Matthäus stellt uns in seinem beeindruckenden Evangelium Jesus als den Nachkommen von Abraham und David vor Augen. Er erzählt von seiner wundersamen Empfängnis und Geburt von einer Jungfrau und berichtet von seiner Flucht nach Ägypten und der Rückkehr nach Nazareth. Am Beginn des öffentlichen Wirkens von Jesus ruft Johannes der Täufer aus: „Kehrt um, denn das Königreich des Himmels ist nahe!“ (Mt 3,2). Als Jesus wenig später von der Inhaftierung von Johannes hört, fängt er mit der identischen Botschaft sein Predigen an. Jesus sammelte eine wachsende Gefolgschaft, reiste umher und „predigte das Evangelium von dem Reich und heilte alle Krankheiten und alle Gebrechen im Volk“ (4,23).
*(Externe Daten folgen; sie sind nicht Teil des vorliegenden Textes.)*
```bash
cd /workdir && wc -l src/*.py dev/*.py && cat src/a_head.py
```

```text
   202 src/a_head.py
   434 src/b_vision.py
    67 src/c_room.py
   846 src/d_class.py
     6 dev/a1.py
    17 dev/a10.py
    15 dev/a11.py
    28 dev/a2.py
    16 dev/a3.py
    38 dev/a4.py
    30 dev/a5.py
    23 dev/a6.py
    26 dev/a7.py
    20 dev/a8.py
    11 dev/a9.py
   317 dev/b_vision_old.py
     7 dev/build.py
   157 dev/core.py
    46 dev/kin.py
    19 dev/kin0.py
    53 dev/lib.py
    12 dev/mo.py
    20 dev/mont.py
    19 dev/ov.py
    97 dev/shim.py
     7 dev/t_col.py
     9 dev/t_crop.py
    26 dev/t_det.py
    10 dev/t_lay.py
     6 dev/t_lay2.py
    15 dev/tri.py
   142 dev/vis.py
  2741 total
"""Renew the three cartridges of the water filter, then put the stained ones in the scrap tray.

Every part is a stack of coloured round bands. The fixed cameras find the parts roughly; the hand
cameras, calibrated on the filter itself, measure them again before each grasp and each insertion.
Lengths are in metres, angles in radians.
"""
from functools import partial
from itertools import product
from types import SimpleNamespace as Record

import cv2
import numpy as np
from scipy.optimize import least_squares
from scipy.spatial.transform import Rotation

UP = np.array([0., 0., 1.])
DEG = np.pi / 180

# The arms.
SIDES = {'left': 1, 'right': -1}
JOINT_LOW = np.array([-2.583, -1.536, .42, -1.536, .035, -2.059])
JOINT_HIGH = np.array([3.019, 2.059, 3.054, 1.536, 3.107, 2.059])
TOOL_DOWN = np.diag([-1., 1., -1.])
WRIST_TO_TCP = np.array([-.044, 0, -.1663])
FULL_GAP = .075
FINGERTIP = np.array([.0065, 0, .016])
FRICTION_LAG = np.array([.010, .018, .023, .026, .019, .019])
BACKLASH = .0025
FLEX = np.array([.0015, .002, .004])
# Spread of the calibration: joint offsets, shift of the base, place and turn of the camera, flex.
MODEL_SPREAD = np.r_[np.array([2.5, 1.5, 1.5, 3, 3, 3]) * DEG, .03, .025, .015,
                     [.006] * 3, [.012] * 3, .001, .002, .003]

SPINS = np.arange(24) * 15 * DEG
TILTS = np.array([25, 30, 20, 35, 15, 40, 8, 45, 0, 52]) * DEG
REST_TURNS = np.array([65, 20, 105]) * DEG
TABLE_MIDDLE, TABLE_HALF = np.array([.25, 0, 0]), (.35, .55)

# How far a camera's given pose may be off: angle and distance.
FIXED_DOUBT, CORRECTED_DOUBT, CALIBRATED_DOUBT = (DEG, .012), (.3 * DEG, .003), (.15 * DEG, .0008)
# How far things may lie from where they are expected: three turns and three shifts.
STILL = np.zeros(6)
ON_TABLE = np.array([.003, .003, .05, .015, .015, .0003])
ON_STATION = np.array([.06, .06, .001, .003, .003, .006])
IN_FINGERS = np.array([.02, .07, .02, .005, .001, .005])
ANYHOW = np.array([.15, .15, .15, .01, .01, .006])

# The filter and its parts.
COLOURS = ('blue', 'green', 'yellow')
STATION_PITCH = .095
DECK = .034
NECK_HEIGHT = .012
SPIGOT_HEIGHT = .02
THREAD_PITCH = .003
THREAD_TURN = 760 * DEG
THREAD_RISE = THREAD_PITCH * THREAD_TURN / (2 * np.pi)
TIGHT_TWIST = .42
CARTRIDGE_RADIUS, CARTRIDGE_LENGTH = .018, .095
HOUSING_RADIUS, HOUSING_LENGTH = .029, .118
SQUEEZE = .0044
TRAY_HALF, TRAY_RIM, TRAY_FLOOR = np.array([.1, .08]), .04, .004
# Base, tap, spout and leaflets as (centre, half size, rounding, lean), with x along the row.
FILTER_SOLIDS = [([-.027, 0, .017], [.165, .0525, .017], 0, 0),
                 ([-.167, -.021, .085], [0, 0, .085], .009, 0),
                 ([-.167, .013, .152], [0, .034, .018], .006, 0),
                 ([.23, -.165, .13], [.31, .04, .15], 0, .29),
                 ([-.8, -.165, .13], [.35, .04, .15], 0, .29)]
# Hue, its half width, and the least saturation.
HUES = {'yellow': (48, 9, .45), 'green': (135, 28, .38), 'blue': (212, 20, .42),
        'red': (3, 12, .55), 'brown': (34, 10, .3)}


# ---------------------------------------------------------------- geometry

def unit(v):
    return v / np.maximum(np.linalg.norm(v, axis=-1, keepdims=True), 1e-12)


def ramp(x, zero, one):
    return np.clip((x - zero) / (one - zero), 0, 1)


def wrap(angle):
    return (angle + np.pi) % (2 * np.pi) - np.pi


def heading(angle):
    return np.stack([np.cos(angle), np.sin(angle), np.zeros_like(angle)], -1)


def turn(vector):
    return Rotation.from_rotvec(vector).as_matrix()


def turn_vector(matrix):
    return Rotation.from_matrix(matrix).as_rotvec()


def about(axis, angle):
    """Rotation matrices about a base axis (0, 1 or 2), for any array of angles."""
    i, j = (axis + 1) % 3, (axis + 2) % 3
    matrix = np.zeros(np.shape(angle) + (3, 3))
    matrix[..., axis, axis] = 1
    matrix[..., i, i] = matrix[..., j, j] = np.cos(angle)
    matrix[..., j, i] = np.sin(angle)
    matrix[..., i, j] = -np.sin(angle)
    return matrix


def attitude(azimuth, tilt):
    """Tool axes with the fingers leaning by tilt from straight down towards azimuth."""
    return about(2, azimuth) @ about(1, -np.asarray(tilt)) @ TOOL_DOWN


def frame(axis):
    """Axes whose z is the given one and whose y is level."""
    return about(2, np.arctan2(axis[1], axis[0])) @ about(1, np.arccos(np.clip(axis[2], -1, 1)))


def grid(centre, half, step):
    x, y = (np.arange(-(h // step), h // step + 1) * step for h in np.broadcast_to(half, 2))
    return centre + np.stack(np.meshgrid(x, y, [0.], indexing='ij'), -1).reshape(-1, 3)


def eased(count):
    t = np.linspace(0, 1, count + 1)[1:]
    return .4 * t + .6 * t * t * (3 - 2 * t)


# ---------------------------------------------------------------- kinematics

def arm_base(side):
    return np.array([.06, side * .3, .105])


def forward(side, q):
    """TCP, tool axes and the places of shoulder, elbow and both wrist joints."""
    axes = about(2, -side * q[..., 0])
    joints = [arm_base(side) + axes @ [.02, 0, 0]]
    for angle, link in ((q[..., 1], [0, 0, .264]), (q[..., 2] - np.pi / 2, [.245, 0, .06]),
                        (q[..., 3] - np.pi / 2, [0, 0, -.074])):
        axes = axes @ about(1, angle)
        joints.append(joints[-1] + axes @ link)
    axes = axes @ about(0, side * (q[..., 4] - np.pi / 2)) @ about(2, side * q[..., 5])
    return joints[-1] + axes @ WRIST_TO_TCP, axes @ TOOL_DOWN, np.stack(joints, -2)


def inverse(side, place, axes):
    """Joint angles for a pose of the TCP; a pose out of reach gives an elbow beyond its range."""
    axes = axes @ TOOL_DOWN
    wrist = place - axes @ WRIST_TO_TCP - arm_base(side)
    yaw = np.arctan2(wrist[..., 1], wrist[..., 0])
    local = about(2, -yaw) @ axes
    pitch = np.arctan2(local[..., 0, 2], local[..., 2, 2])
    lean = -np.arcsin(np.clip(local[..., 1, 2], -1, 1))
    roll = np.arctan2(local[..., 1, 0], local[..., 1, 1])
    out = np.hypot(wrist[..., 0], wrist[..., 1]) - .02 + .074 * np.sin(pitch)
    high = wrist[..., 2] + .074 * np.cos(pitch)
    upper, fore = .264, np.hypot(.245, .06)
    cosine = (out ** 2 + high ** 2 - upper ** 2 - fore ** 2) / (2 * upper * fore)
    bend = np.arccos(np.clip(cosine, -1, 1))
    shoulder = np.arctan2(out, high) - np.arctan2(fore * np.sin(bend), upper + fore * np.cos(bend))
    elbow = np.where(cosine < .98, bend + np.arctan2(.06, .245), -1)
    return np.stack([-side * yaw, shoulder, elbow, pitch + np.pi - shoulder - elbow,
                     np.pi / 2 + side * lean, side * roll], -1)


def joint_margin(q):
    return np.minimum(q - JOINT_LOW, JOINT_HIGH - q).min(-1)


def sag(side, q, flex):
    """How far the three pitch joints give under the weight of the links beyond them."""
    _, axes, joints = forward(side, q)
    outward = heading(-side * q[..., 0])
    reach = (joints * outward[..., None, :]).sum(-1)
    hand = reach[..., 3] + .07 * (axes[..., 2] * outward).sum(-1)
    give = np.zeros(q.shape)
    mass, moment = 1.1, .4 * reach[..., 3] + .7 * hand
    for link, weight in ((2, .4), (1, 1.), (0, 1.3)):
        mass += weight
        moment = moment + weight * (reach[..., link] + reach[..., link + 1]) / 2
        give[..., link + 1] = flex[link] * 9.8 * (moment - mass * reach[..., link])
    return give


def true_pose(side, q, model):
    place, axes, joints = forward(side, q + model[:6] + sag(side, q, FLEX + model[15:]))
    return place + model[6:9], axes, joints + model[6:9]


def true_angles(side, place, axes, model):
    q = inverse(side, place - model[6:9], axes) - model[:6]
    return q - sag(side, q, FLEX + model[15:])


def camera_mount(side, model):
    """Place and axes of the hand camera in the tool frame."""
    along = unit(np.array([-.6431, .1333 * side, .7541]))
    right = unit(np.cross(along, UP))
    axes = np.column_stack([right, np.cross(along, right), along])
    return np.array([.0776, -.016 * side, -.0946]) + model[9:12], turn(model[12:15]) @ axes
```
Nach dieser Einleitung eröffnet Matthäus die erste von fünf großen Lehrreden von Jesus zu seinem Evangelium. Die Zahl Fünf ist ein absichtlicher Anklang an den Pentateuch, die 5 Bücher Mose. Auch dass Jesus für seine erste Rede auf einen Berg steigt, soll daran erinnern, dass Mose auf den Berg Sinai stieg, als er das Gesetz in Empfang nahm. Diese Verbindung zu Mose wird dann auch verstärkt in den sich wiederholenden Einleitungen „Ihr habt gehört, dass gesagt ist …. ich aber sage euch“ (5,21-22, 27-28, 31-32, 33-34, 38-39, 43-44). Die Botschaft des Matthäus ist klar: Jesus ist der neue und der größere Moses, der mit Autorität lehrt und das Gesetz Gottes richtig anwendet (vgl. 7,28-29).
Mit seiner Eröffnungsrede im Matthäusevangelium, der Bergpredigt, lehrt Jesus seine Nachfolger über den Charakter der Bürger des Königreiches Gottes. Als der Meisterlehrer entfaltet Jesus die Charakteristika in Form der merkbaren Seligpreisungen. Jede wird eingeleitet mit dem Ausruf des Segens für diejenigen, die einen bestimmten Charakter haben. Dazu kommen mit Salz und Licht noch zwei bildhafte Attribute. Auf diese Weise lässt Jesus die 10 Gebote des mosaischen Gesetzes anklingen, indem er 10 Charakteristika derer hervorhebt, die das ewige Königreich Gottes ererben und bewohnen werden. Es ist zu beachten, dass sich Jesus mit Blick auf die Menschenmenge mit seinen Worten an seine Jünger wendet (5,1-2).
Matthäus 5:3 Glückselig die Armen im Geist, denn ihrer ist das Reich der Himmel.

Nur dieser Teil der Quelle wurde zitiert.